Sabah saat 09:10
Yüzümü bir şey yalıyordu. Hemen gözlerimi açtım. Üzerimde bir kedi vardı. Sanırım yüzümü o yalıyordu. Turuncu renkteydi ve gözleri de bal rengiydi. Kelebek yakalamaya çalışıyordu. O an yüzümde bir tebessüm oluşmuştu çünkü gözüme çok tatlı gelmişti. Acaba sevdiriyor muydu? Bu soruyu yanıtsız bırakmamak için yanına gittim ve elimi uzattım. Tahmin ettiğim gibi başını uzatmıştı. Bende elimle başını okşamaya başladım.
Pekâlâ, şimdi isim düşünme zamanıydı. Daha önce hiç hayvan sahiplenmemiştim. Babamdan bir yavru köpek istemiştim ama ben lafımı bitirmeden sinem abla araya girmişti bile. Belki de haklıydı. Doğukan'ı da düşünmeliydim, bencillik etmemeliydim. Babamda zaten sinem ablaya hak vermişti.
İsmini ne koysam diye düşünürken rengi turuncu olduğu için ve en sevdiğim meyve portakal olmasıyla beraber ismini portakal koymaya karar verdim. "Bence ismin portakal olmalı." Kelebeği bırakıp bana döndü ve "miyav" diye bir ses çıkardı. Ağzımdan ufak bir kıkırtı çıktı. Ben onu çok sevmiştim, o da beni sevmişti.
Bence o da ismini beğenmişti.
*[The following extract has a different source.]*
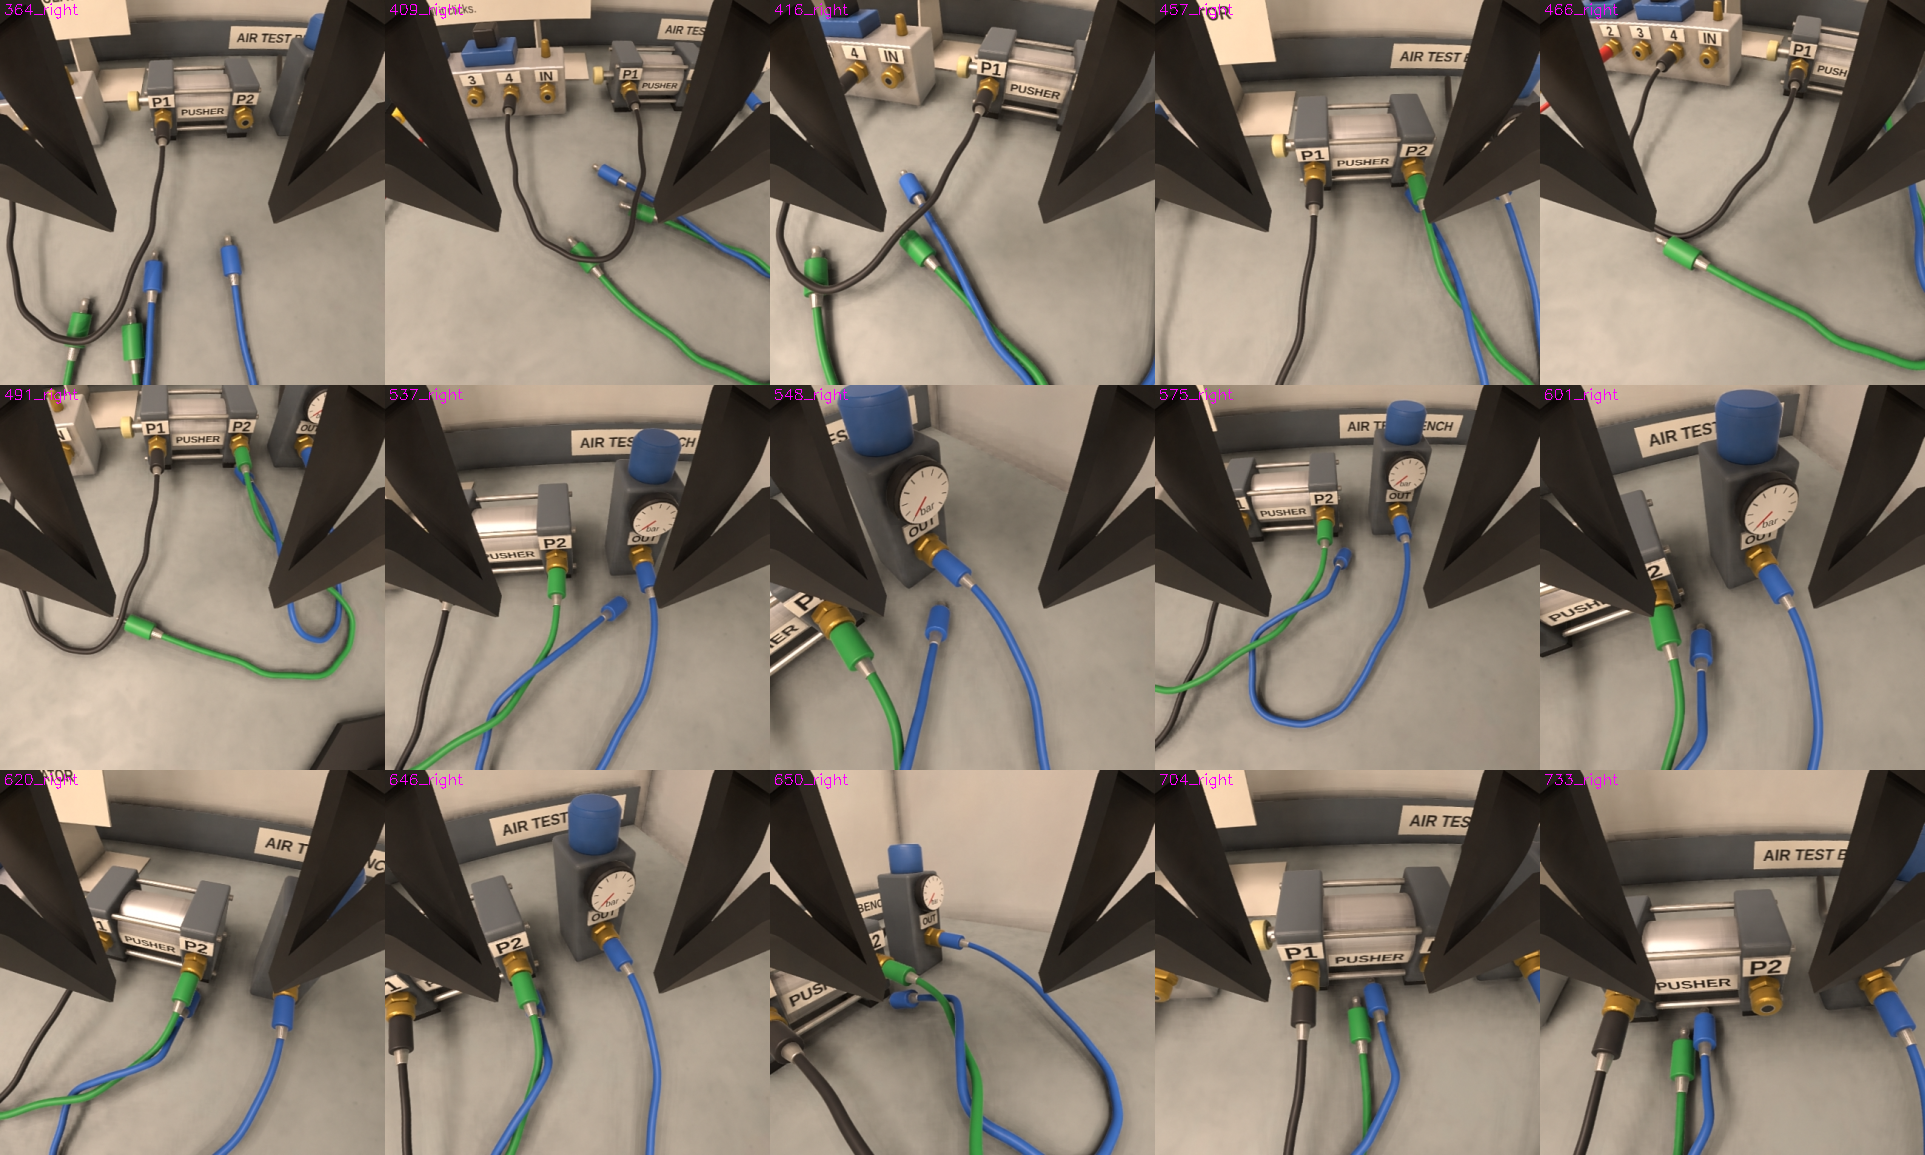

Gülümseyerek "ismini sende beğendin dimi?" Dedim ve kucağıma aldım. O an kafama bir şey dank etmişti. Kahvaltı yapmam gerekiyordu. Çok acıkmıştım. Parkta bulduğum 20 TL'yi harcamak istemiyordum. Eve gitmeye karar verdim. Hemen Portakal ile birlikte eve doğru yürümeye başladım.
Üst geçit'e geldiğimde kararlıydım. Bu sefer üst geçitten değilde karşıdan karşıya geçtim çünkü eve giderken çok stresliydim. Ya beni tekrardan evden kovarlarsa? Veya beni hiç eve almazlarsa? Böyle sorular aklıma geldikçe daha çok korkmaya başladım. Kafamı sağa sola doğru salladım. Sanki sorulardan kurtulmak içindi.
Ben düşünürken evin olduğu caddeye gelmiştim. O anda bizim evin kapısından bir hizmetli çıktı. Sanırım evde malzeme kalmamıştı. O yüzden markete gidiyordu. Beni görmesin diye bir arabanın arkasına saklandım.
Arabaya baka kaldım çünkü kırmızı-siyah Porsche 911 GT2 RS. nin arkasına saklanmıştım. Çok güzeldi ama kahvaltı daha güzeldi. Başımı kaldırıp tekrardan evin kapısına doğru baktım.Kimse yoktu. Hizmetli gitmişti. Bende buna dayanarak saklandığım yerden çıktım ve eve doğru gitmeye başladım. Bizim evde en erken kahvaltı saati 10:00 dadır. En geçte 10:30 dur. Bahçeye girdim. Direkt kapıya bakıyordum. Kapıya doğru yürüdüm. Kapıya geldim ve elimi yumruk yapıp kapıyı çaldım ama açan kimse olmadı.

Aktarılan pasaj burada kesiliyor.